Cons: softer surface (wet spots and frosting), can sink around wick after first burn

Best for: container candles, DTC brands targeting eco-conscious buyers

Paraffin — Strongest Fragrance Throw

Paraffin is the most commonly used wax globally. It produces excellent cold and hot scent throw, a smooth surface and consistent results.

Key properties:

  • Density: ~0.90 g/ml
  • Melt point: 46–68°C (depending on grade)
  • Fragrance load: up to 12%
  • Cost: €3–5/kg

Pros: lowest cost, strongest scent throw, smooth finish

Cons: petroleum-based (harder to market as "natural"), produces more soot if poorly wicked

Best for: private label, wholesale, price-competitive markets

Beeswax — The Premium Option

Beeswax is the oldest candle material. It has a natural honey scent, burns the longest and is 100% natural.

Key properties:

  • Density: ~0.96 g/ml
  • Melt point: 62–65°C
  • Fragrance load: up to 6% (natural scent competes)
  • Cost: €12–18/kg

Pros: all-natural, longest burn, premium price justification

Cons: expensive, difficult to work with, poor fragrance throw

Best for: luxury tier candles, natural/organic brands, pillar candles

Coconut Wax — The Luxury Tier

Coconut wax is increasingly popular in premium candle making. It has excellent scent throw, a creamy white appearance and a strong eco story.

Key properties:

  • Density: ~0.88 g/ml
  • Melt point: 35–38°C (very soft — usually blended)
  • Fragrance load: up to 12%
  • Cost: €10–15/kg

Pros: excellent hot and cold scent throw, creamy texture, sustainable positioning

Cons: expensive, very soft (usually needs a blend)

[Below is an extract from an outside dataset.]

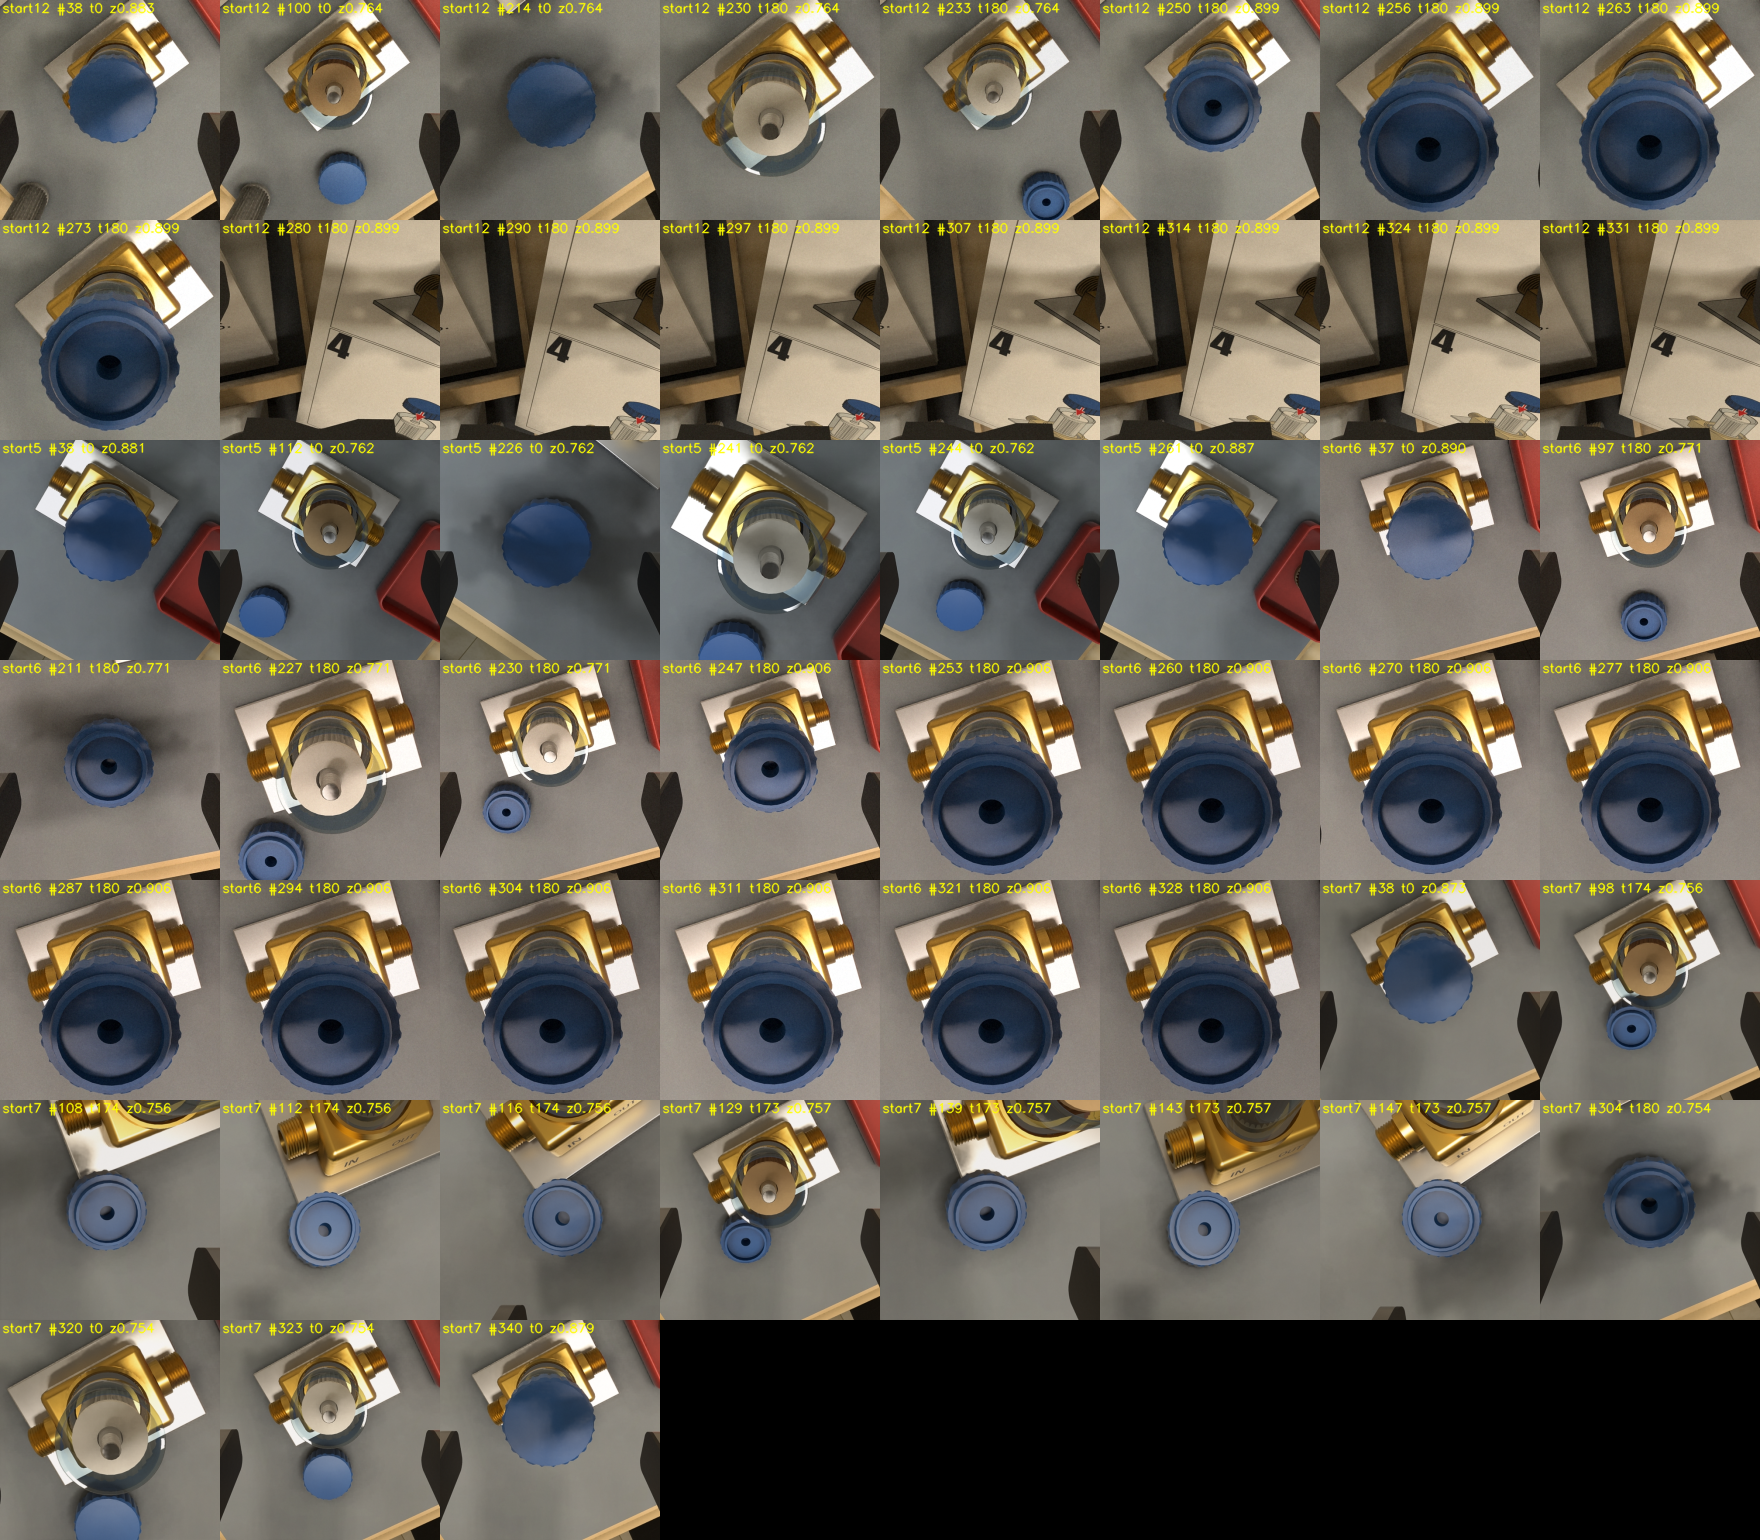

Best for: premium retail brands, boutique positioning

Cost Comparison Per Candle

For a 200 ml container candle using ~170 g fill weight at 8% fragrance load:

  • Soy wax: 156 g × €0.007/g = €1.09 wax cost
  • Paraffin: 157 g × €0.004/g = €0.63 wax cost
  • Beeswax: 163 g × €0.015/g = €2.45 wax cost
  • Coconut wax: 150 g × €0.012/g = €1.80 wax cost

This is wax alone — before fragrance, wick, container and labor. Use the cost calculator to model your full cost per candle.

Which Wax Should You Choose?

If you're starting out: soy wax. Forgiving, widely available, easy to position, best price-to-performance ratio for most candle businesses.

If your brand is price-competitive or wholesale: paraffin.

If you're building a luxury or 100% natural brand: beeswax or a coconut-soy blend.

Pick one wax. Master it. Only consider switching once your formulas and processes are dialed in.